In Typescript or other dynamic languages, here's what you need to do to mock a single method on an instance of a class:

    const instance = new MyClass()
    instance.myMethod = () => getMockResult()
Usually test frameworks provide a helper to do this kind of thing for you, but it's easily accomplished with no magic, using built-in language features.

In nominally-typed languages with static type systems, it's more difficult to alter the behavior of specific instances of classes at runtime. Instead, convention is to declare an interface that specifies some set of methods, and then declare a class that implements the interface. Instead of using a concrete type in business logic, you use the interface type instead. Then, in your tests you can use a different class that also implements the interface:

    interface MyInterface {
      myMethod(): ResultType
    }
    
    class MyClass implements MyInterface {
      myMethod() {
        return new ResultType()
      }
    }
    
    class MyInterfaceMock implements MyInterface {
      private myMethodImpl: () => ResultType
      constructor(myMethodImpl: () => ResultType) {
        this.myMethodImpl = myMethodImpl
      }

      myMethod() {
        return this.myMethodImpl()
      }
    }

    const instance: MyInterface = new MyInterfaceMock(() => getMockResult())
The "duality" I'm referring to is that in this pattern, every type needs to be defined twice, first as an interface, and then as an implementation.

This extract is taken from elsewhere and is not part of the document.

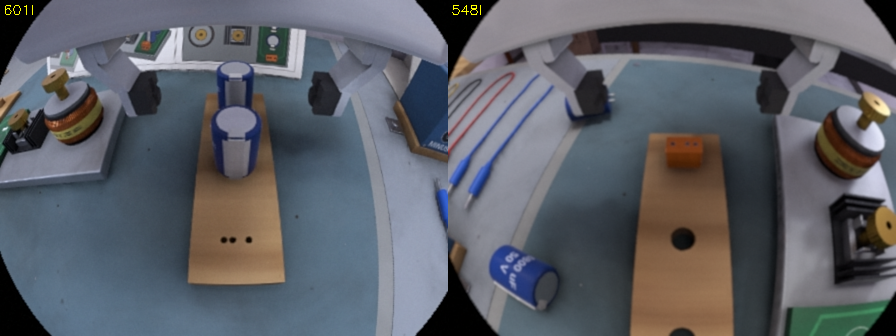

As other commenters said, there are tools like Mockito that eliminate the need for this double-definition, and enable the same easy re-definition of method behavior at runtime. My point wasn't that is is impossible in Java or other static languages, just that one of the strengths of a more dynamic language is that flexible runtime behavior alteration is ~2 lines of code, versus the 39769 lines of code in eg Java's Mockito.